Suzan E. Hier, under appointment by the Court of Appeal, for Defendant and Appellant.

Kamala D. Harris, Attorney General, Dane R. Gillette, Chief Assistant Attorney General, Lance E. Winters, Assistant Attorney General, Victoria B. Wilson, Noah P. Hill and Carl N. Henry, Deputy Attorneys General, for Plaintiff and Respondent.

OPINION

ALDRICH, J.

Defendant Timothy Wayne Johnson appeals from an order denying his petition for recall of his sentence pursuant to Penal Code section 1170.126.[1] The superior court found Johnson was ineligible for resentencing because his current offense, attempting to dissuade a witness, is a serious felony. Johnson urges that because dissuading a witness was not defined as a serious felony when he committed his crimes in 1998, he is eligible for resentencing regardless of the fact the offense was later added to section 1192.7’s serious felony list. In the published portion of this opinion, we conclude that, for purposes of section 1170.126’s resentencing procedure, the determination of whether a defendant’s current crime qualifies as a serious or violent felony must be based on whether the crime was so defined as of November 7, 2012, Proposition 36’s effective date. Accordingly, Johnson’s contention that he is eligible for resentencing under section 1170.126 lacks merit. In the unpublished portion of the opinion, we hold that a trial court’s order finding a defendant ineligible for resentencing under section 1170.126 is appealable.

BACKGROUND

In 1998, a jury convicted Johnson of two counts of attempting to dissuade a witness (§ 136.1, subd. (a)(2)). At the time Johnson committed the crimes, attempting to dissuade a witness in violation of section 136.1 was not defined as a serious or violent felony for purposes of the Three Strikes law.

Page 624

Because the jury also found Johnson had suffered three prior convictions for “strike” offenses––robbery (§ 211), residential burglary (§ 459), and assault with personal use of a firearm or infliction of great bodily injury (§ 245, subd. (a)(2))––the trial court sentenced him to a term of 28 years to life pursuant to the Three Strikes law. This court affirmed the judgment in a nonpublished opinion (People v. Johnson (Sept. 15, 2000, B128901)).

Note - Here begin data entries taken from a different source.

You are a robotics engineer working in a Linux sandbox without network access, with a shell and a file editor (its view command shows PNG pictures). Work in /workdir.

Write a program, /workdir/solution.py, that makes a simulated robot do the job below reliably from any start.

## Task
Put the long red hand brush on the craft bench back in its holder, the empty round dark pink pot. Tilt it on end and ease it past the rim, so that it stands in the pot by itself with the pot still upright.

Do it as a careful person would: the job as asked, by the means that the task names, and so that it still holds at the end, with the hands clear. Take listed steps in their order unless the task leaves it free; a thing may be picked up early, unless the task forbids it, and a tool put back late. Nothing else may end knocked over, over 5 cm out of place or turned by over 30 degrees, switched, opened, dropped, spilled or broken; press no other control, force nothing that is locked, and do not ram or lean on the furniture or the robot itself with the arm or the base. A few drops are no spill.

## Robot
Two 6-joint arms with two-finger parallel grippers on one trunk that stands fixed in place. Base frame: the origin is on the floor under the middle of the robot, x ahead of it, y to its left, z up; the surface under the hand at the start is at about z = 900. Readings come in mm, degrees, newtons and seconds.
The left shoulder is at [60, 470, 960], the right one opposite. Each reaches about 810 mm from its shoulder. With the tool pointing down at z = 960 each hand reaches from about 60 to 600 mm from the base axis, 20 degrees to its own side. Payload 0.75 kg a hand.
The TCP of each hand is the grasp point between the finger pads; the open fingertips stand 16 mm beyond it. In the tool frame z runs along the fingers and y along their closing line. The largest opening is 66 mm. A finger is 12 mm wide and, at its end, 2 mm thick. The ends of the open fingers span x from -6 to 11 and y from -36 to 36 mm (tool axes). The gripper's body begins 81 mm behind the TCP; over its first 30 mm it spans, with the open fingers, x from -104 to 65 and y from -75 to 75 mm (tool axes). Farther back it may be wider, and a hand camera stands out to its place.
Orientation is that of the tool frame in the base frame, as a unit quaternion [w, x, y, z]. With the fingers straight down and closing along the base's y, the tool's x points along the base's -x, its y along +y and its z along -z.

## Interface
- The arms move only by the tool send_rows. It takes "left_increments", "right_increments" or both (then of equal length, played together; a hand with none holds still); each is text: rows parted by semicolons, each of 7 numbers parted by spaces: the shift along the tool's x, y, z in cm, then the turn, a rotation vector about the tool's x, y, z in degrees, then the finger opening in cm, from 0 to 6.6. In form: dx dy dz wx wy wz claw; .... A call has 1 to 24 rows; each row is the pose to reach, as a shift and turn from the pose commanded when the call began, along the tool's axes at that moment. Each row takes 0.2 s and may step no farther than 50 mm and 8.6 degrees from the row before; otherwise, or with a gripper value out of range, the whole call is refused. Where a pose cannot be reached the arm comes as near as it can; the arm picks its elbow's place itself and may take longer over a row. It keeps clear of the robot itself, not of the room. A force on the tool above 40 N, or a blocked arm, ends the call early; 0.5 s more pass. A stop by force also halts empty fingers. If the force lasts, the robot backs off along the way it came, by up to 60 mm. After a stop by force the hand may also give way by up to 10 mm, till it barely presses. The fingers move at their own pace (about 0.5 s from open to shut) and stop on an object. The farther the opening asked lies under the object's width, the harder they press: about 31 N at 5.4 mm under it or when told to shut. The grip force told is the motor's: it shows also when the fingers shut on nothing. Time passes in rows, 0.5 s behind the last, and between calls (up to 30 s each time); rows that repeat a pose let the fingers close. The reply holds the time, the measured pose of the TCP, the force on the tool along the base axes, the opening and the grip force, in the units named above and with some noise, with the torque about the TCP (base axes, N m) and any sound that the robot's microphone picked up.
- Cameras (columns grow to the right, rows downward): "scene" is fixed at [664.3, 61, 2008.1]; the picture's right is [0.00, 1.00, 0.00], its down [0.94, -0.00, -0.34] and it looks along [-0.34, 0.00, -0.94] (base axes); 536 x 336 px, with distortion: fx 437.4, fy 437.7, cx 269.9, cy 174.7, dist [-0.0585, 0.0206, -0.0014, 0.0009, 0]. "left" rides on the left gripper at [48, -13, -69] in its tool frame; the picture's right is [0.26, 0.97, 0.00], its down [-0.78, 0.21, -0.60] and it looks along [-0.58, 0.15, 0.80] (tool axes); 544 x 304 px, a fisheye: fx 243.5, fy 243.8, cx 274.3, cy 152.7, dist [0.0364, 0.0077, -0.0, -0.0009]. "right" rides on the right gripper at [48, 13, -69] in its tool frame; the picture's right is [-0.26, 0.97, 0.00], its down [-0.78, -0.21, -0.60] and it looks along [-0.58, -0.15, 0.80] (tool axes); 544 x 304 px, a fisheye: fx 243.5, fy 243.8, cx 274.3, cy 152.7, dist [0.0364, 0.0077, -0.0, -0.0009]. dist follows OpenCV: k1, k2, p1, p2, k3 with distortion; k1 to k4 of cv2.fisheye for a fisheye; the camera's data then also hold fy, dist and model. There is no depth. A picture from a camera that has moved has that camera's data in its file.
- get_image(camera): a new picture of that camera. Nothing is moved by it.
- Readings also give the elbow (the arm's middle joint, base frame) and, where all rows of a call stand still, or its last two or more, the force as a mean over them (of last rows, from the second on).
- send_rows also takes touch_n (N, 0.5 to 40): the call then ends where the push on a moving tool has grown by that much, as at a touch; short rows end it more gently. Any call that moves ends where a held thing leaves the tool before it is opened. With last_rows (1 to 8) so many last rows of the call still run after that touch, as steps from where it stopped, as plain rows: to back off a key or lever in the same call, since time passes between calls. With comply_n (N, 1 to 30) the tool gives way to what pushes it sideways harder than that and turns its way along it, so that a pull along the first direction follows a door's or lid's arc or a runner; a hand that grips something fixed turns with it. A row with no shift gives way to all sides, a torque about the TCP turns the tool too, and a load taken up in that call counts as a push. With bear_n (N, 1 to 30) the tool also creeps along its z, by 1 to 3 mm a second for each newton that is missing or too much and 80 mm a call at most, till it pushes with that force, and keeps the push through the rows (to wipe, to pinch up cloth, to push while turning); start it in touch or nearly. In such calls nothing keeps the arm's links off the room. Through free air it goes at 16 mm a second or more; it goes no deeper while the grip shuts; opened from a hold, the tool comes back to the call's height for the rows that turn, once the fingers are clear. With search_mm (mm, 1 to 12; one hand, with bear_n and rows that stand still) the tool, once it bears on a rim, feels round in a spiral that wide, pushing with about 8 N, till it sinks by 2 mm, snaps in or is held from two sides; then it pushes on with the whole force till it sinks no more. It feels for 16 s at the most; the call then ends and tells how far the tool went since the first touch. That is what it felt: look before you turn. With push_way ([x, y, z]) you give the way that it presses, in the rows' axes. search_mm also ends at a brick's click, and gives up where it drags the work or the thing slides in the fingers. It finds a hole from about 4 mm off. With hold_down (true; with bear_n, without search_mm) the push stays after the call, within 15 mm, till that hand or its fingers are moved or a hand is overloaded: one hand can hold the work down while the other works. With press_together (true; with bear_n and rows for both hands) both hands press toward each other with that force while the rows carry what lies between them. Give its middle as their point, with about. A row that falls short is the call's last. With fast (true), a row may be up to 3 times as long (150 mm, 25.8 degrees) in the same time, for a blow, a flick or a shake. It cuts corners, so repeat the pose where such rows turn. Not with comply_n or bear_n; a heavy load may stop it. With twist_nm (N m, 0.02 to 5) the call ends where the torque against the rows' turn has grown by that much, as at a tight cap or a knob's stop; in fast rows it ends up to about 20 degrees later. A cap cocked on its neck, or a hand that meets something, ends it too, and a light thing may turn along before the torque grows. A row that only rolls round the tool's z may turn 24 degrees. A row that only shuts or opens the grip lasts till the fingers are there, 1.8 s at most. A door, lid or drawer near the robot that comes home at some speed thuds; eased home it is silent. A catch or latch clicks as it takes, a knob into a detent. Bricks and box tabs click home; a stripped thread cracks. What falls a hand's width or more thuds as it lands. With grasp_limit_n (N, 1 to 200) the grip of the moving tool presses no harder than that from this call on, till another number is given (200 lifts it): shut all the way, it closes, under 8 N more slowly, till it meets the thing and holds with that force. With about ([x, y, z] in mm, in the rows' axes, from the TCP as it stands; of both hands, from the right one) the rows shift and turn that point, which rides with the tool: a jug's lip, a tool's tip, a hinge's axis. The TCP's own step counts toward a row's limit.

Effective November 7, 2012, the electorate enacted Proposition 36, the Three Strikes Reform Act of 2012 (the Act). (People v. Yearwood (2013) 213 Cal.App.4th 161, 167, 169-170 [151 Cal.Rptr.3d 901]; People v. Superior Court (Kaulick) (2013) 215 Cal.App.4th 1279, 1285 [155 Cal.Rptr.3d 856] (Kaulick).) Among other things, Proposition 36 added section 1170.126, which provides that certain eligible inmates serving indeterminate life sentences under the Three Strikes law may petition the trial courts for reductions in their sentences. (Yearwood, at p. 170.)

On May 10, 2013, Johnson filed a petition for recall of his sentence in the Los Angeles County Superior Court pursuant to section 1170.126. Johnson acknowledged that his current offense, witness intimidation, was at the time of the petition listed as a serious felony, but argued this fact did not make him ineligible for resentencing because the offense was not listed as a serious or violent felony when he committed the crimes in 1998. On June 12, 2013, the superior court denied Johnson’s petition with prejudice, on the ground his current convictions for witness intimidation ...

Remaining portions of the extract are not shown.